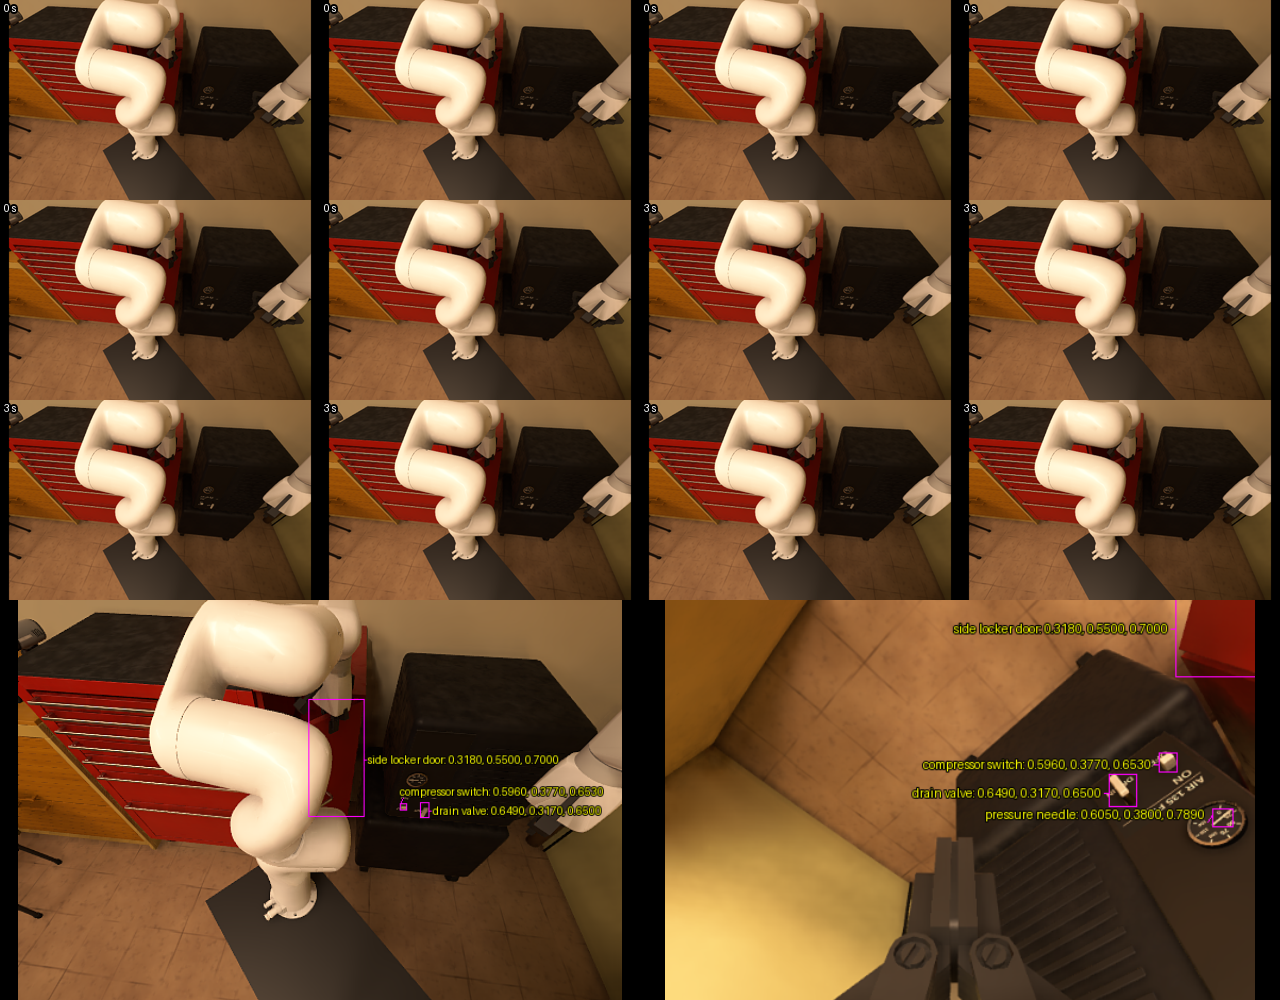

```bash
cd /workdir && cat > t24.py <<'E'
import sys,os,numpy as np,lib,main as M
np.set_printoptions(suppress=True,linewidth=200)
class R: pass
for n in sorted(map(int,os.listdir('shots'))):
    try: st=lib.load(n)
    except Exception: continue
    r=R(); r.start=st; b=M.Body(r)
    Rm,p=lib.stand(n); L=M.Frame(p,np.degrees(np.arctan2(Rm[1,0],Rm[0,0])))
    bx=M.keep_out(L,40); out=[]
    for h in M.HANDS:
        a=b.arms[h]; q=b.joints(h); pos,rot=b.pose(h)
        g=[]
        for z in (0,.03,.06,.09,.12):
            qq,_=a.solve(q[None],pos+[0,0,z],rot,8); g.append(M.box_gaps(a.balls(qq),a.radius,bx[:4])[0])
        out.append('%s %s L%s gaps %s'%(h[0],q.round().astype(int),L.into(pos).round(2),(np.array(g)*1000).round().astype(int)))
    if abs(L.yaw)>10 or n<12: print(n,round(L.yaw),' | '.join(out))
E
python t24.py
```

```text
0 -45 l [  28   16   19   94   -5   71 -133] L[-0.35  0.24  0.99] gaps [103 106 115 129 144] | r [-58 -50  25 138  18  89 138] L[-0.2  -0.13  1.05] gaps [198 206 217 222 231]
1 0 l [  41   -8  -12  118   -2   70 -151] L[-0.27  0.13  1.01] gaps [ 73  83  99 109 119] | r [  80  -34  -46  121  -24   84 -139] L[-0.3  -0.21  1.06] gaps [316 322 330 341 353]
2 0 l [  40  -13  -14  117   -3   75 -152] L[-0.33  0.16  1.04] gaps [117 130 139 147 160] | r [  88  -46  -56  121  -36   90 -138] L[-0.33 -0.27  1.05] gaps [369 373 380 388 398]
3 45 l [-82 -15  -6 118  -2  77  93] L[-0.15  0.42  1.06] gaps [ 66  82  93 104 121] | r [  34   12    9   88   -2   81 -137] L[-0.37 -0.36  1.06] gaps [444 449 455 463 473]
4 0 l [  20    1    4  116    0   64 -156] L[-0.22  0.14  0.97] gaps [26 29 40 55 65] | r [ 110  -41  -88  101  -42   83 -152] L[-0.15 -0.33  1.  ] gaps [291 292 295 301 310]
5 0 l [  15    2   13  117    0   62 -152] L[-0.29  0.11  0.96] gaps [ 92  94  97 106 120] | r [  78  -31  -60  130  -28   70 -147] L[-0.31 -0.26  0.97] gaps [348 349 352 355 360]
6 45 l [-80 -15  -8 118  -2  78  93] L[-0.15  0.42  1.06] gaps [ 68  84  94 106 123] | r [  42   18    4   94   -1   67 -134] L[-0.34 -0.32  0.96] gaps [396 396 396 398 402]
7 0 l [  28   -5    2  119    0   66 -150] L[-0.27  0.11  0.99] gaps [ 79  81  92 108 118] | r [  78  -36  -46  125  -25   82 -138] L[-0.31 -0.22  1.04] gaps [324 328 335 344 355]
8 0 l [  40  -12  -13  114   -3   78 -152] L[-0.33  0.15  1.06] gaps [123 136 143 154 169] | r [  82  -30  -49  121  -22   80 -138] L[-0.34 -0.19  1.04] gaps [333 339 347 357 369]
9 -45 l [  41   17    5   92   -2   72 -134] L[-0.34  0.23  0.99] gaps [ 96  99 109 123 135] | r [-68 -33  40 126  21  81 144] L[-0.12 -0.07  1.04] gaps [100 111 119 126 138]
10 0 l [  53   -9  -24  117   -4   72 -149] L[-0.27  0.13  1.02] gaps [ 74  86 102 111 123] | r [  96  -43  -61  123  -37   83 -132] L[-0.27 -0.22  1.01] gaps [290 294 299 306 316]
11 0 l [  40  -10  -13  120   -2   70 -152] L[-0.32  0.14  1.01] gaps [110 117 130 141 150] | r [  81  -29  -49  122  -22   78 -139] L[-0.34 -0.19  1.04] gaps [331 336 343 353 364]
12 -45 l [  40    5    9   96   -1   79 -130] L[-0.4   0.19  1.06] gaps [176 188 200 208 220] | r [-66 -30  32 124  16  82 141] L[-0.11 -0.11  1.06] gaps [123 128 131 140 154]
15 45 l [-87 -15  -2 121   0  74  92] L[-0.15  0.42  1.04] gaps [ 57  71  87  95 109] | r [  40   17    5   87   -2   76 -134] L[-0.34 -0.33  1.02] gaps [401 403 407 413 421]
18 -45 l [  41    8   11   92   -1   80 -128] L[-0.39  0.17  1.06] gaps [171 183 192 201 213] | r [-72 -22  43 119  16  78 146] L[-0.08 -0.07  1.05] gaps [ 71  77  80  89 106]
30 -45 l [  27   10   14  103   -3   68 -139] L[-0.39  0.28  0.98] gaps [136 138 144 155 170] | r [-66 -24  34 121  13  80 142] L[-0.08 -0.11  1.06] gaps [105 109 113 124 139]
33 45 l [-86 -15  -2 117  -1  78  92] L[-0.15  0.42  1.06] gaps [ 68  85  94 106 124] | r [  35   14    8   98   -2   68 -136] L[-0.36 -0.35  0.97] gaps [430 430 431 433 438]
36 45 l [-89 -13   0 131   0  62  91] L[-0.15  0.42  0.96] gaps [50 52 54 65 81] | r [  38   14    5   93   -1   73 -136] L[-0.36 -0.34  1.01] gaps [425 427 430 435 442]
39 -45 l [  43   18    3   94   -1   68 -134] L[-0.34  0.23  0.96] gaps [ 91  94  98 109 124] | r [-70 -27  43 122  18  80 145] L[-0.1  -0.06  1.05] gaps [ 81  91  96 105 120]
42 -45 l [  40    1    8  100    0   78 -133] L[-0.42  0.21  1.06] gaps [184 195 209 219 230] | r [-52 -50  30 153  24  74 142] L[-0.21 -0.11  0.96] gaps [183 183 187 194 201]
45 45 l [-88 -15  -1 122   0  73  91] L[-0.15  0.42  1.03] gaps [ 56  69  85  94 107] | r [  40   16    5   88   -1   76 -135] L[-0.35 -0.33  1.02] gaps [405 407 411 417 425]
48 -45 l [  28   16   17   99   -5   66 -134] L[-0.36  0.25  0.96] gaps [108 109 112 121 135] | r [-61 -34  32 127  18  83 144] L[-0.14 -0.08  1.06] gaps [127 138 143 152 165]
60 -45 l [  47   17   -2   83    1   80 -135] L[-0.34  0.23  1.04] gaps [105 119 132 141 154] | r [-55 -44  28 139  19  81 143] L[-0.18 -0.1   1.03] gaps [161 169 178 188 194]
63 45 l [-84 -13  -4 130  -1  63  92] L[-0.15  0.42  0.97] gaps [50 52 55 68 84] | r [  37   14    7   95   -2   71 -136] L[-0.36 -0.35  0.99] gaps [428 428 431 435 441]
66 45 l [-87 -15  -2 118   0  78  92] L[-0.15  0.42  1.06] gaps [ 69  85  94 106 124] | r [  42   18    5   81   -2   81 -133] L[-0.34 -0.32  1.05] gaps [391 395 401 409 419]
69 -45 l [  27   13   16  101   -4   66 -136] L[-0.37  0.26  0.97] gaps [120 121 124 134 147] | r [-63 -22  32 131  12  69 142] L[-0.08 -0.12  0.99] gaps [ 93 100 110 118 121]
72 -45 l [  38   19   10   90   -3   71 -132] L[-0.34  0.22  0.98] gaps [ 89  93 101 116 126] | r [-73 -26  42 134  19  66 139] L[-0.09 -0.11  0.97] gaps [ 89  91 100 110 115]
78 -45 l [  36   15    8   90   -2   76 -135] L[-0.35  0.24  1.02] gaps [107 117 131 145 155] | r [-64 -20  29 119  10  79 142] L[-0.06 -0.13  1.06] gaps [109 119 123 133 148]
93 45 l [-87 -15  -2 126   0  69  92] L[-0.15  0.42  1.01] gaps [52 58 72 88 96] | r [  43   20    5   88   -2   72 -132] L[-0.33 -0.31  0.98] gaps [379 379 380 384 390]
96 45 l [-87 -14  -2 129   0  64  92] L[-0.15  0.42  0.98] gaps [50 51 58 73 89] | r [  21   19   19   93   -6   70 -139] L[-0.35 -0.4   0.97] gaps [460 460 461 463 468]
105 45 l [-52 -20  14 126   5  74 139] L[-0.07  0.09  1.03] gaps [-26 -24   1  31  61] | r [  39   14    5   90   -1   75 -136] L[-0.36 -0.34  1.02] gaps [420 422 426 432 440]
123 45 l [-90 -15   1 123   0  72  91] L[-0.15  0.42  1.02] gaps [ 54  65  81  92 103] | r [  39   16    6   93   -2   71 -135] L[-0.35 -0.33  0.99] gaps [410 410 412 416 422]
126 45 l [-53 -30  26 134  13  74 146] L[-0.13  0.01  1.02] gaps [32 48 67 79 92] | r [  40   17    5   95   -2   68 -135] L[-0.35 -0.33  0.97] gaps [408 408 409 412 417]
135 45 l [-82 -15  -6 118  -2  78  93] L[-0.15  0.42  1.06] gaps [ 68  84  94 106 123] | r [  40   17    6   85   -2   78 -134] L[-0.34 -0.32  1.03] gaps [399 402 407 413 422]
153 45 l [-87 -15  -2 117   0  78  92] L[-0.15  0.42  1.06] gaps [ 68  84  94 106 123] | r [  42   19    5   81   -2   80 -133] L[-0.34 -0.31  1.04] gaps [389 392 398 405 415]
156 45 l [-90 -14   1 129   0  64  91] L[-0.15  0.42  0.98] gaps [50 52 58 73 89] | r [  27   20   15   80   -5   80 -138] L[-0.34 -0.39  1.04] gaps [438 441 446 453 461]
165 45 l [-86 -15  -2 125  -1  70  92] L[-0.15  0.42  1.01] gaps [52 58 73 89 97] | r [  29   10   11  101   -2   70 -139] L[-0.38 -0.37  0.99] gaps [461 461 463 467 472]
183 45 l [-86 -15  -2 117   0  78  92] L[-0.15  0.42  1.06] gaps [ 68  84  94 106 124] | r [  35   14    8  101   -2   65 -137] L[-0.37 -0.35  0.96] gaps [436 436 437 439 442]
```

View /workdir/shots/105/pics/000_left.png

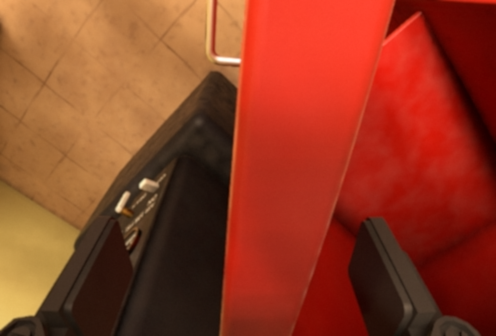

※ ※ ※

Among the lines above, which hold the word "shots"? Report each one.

for n in sorted(map(int,os.listdir('shots'))):
View /workdir/shots/105/pics/000_left.png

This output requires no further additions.